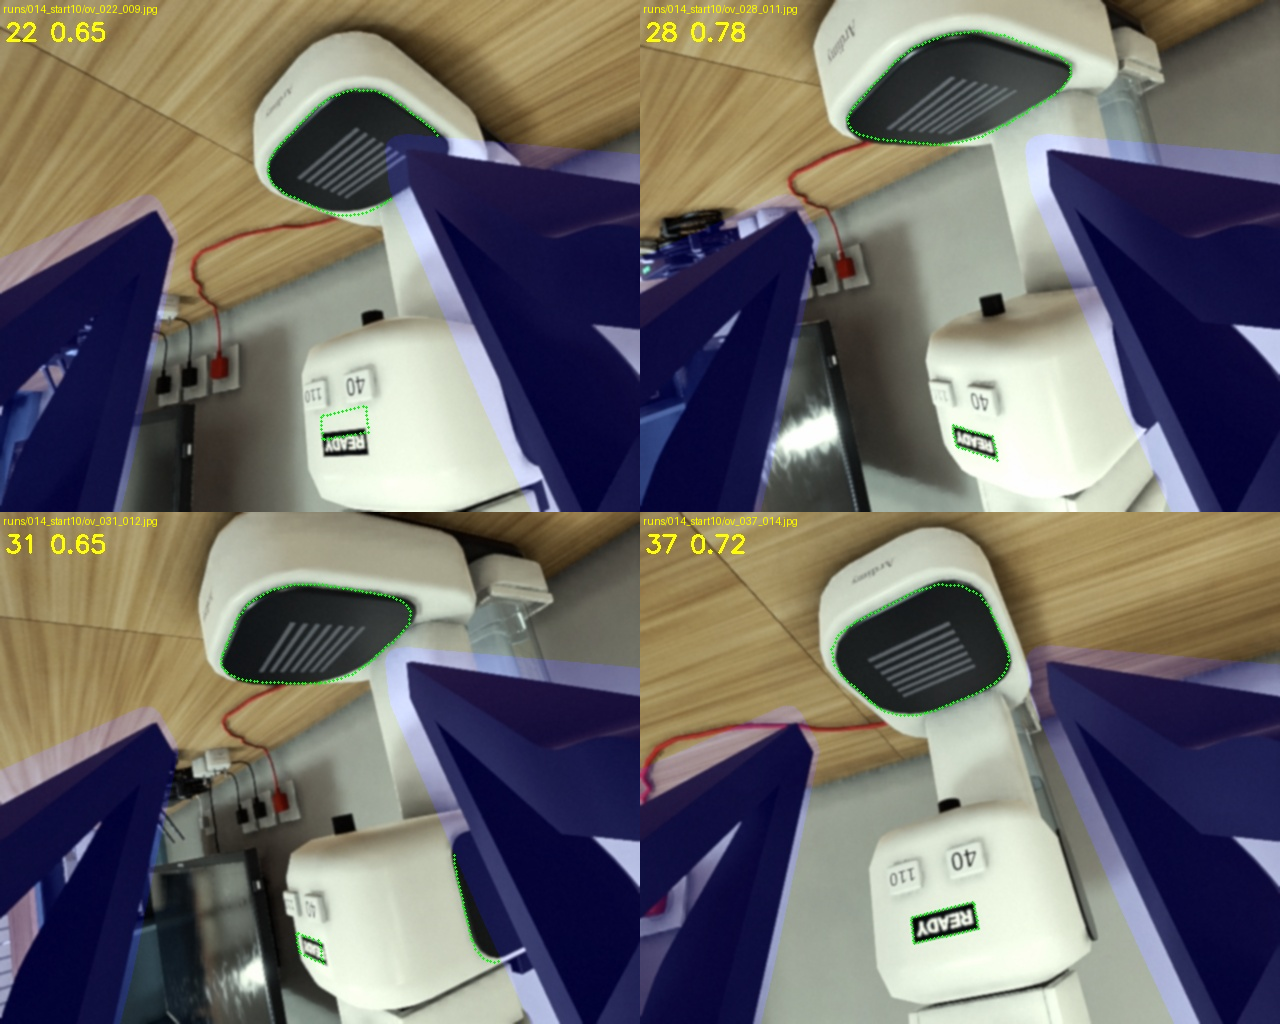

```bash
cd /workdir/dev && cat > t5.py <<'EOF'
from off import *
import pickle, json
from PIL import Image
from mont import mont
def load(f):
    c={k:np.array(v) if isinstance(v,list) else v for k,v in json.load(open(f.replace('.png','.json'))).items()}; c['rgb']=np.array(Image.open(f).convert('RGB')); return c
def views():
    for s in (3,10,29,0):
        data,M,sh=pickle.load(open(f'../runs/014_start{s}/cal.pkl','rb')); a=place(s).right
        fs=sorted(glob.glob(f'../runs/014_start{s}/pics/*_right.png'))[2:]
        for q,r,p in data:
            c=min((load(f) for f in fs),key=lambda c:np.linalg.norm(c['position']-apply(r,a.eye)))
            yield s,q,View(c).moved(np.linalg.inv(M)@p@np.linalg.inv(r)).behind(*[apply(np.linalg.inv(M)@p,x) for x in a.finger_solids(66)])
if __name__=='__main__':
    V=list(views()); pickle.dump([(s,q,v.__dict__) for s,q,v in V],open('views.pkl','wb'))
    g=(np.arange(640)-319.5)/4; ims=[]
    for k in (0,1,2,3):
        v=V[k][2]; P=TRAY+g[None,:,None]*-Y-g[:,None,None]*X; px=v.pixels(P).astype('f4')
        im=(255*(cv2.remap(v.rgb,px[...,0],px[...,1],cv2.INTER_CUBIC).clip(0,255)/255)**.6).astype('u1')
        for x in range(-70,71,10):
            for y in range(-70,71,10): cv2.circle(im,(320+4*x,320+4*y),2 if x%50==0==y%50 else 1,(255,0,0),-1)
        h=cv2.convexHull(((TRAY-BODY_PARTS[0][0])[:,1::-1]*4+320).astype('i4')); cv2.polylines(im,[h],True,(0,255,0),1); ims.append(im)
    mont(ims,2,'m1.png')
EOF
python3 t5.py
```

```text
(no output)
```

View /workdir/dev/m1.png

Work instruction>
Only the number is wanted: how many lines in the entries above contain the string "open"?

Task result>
3